On November 18 1605, the Duyfken sailed from Bantam to the coast of western New Guinea. She then crossed eastern end of the Arafura Sea, without seeing Torres Strait, into the Gulf of Carpentaria, and made a landfall on the western shore of Cape York in Queensland, near the modern town of Weipa. Jansz charted 320km of the Australian coast, which he thought was a southern extension of New Guinea.
Finding the land swampy and the people inhospitable (ten of his men were killed on various shore expeditions), at Cape Keerveer ("Turnabout"), south of Albatross Bay, Jansz headed home and arrived at Bantam in June 1606. He called the land he had discovered "Nieu Zelandt," but this name was not adopted, and was later used by Abel Tasman to name New Zealand.

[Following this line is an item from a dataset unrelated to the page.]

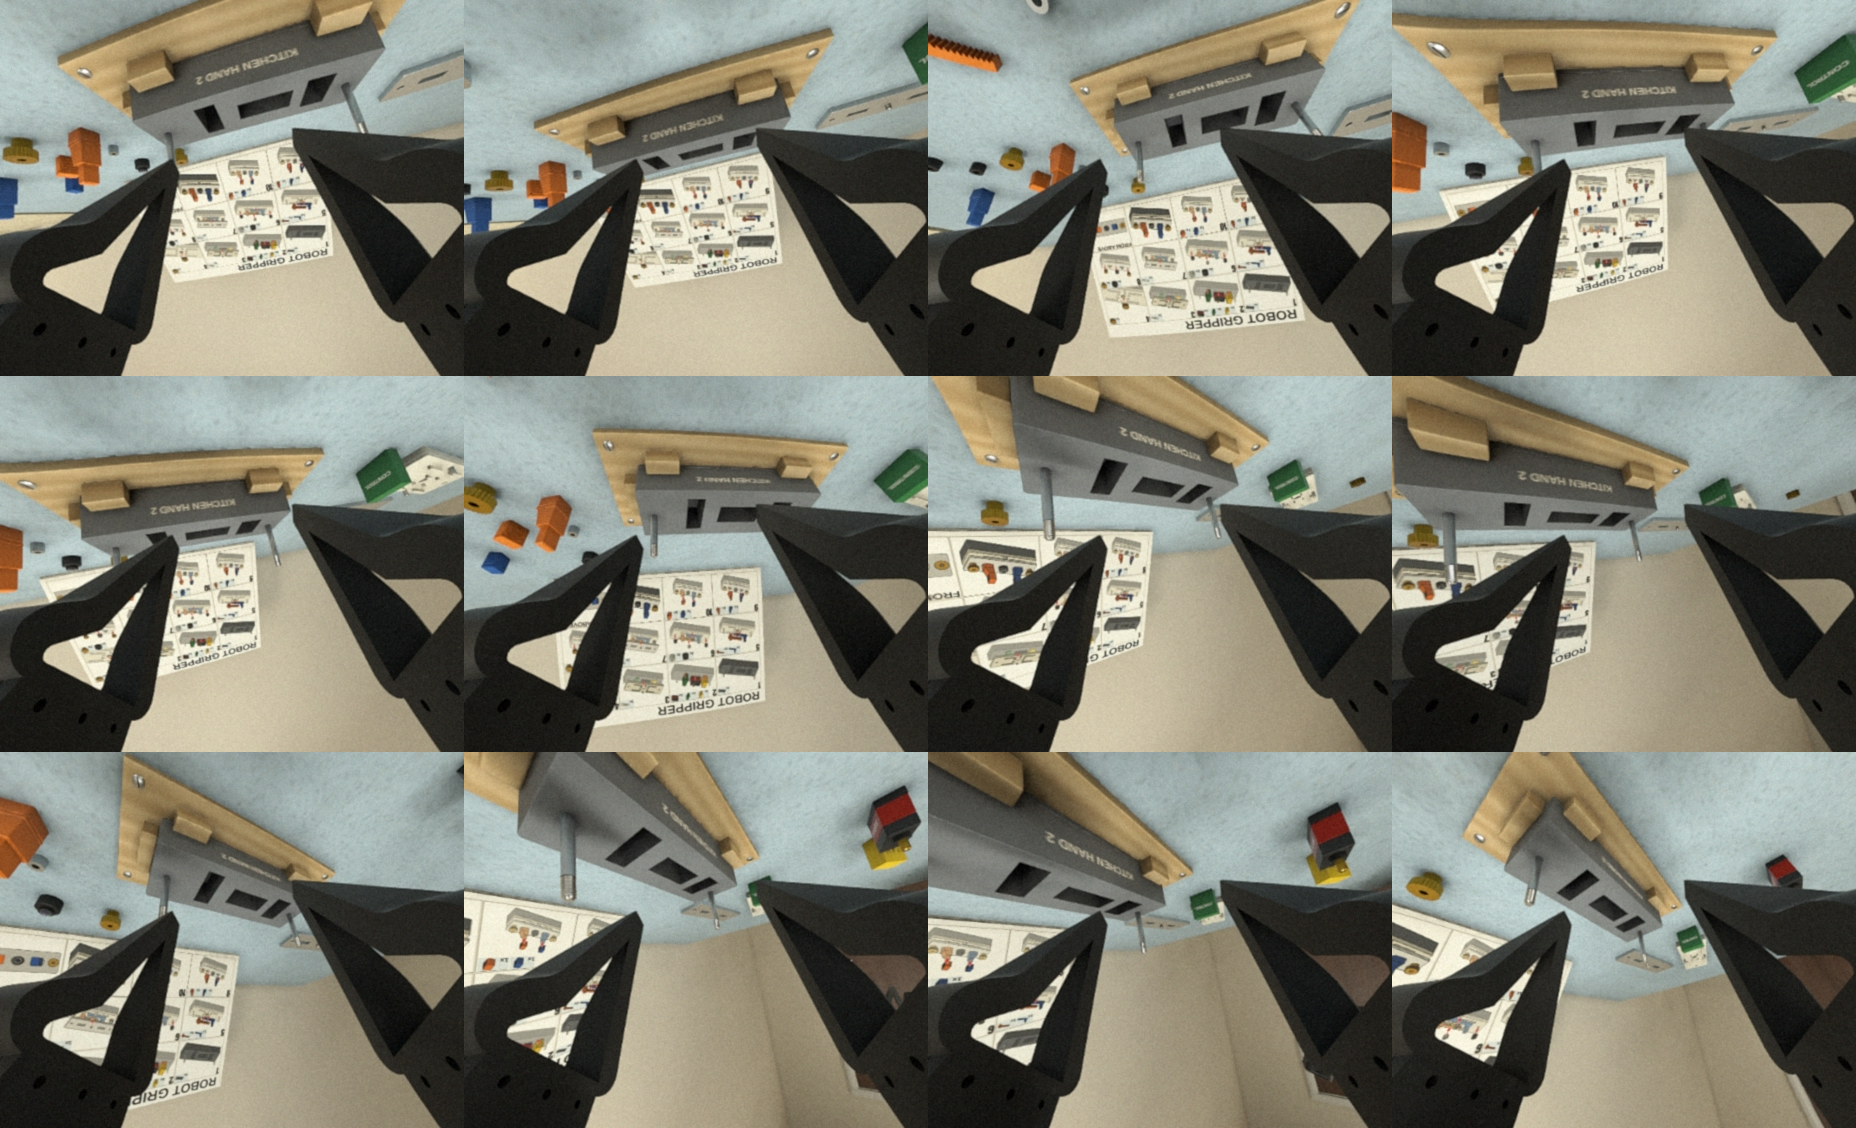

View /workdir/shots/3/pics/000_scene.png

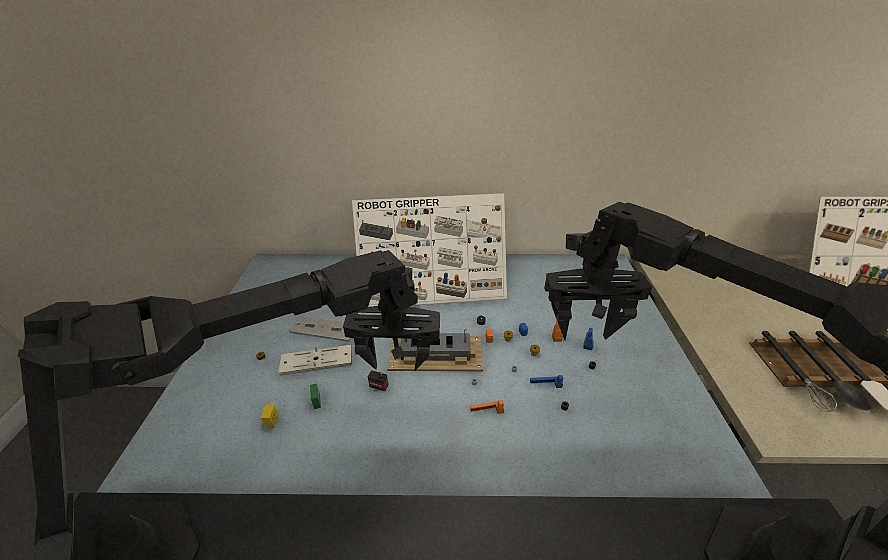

Although there have been many suggestions that earlier navigators from China, France or Portugal may have discovered parts of Australia, the Duyfken is the first European vessel known to have done so.
Jansz served in the Netherlands East Indies for several periods (1603-11, 1612-16, including a period as governor of Fort Henricus on Solor, and 1618-28, during which time was served as admiral of the Dutch fleet and as governor of Banda 1623-27). Jansz was awarded a chain of honour in 1619 for his part in capturing four ships of the British East India Company which had aided the Javanese in their defence of the town of Jakarta against the Dutch. In 1628 he retired to the Netherlands with the rank of admiral.
The original journals and charts made during Jansz's 1606 voyage have been lost, but the National Library of Austria in Vienna holds a copy of the map made around 1670. The map, which shows the location of the first landfall in Australia by the Duyfken, is part of the Atlas Blaeu Van der Hem, brought to Vienna in 1730 by Prince Eugene of Savoy.
Hi On your website you submit that the name of the first European to chart an Australian coast is Jansz This is not ultimately correct.
It is however Janszoon (two Syllables). Calling him Jansz in an English text is (inadvertently) misleading as Jansz. (with abbreviation point) is a 17th century abbreviation of Janszoon and this is not recognised as such by your readers. Therefore his full name should always be used in writing excepting in Dutch where people have been educated to recognise the abbreviation ( like we know what ETC means).
Could you please change the name everywhere where it appears in your texts?
This website is telling the story of the Australian People. Here in Australia we speak English. That is our official language. Every published English language text book we have referred to uses the shortened form of his name, usually with a respectful reference to the Dutch translation. Therefore we will continue follow the majority. We have added his Dutch name the the page heading to assist Dutch speaking people, but we Australians speak English and the Eureka Council's purpose is to strengthen our Australian heritage and Culture. Those of us who's families actually lived the Colonial History being presented on this web-site are entitled to a Heritage and a Culture too; and that begins with having the right to speak our own language. Willem Jansz is this man's Australian name.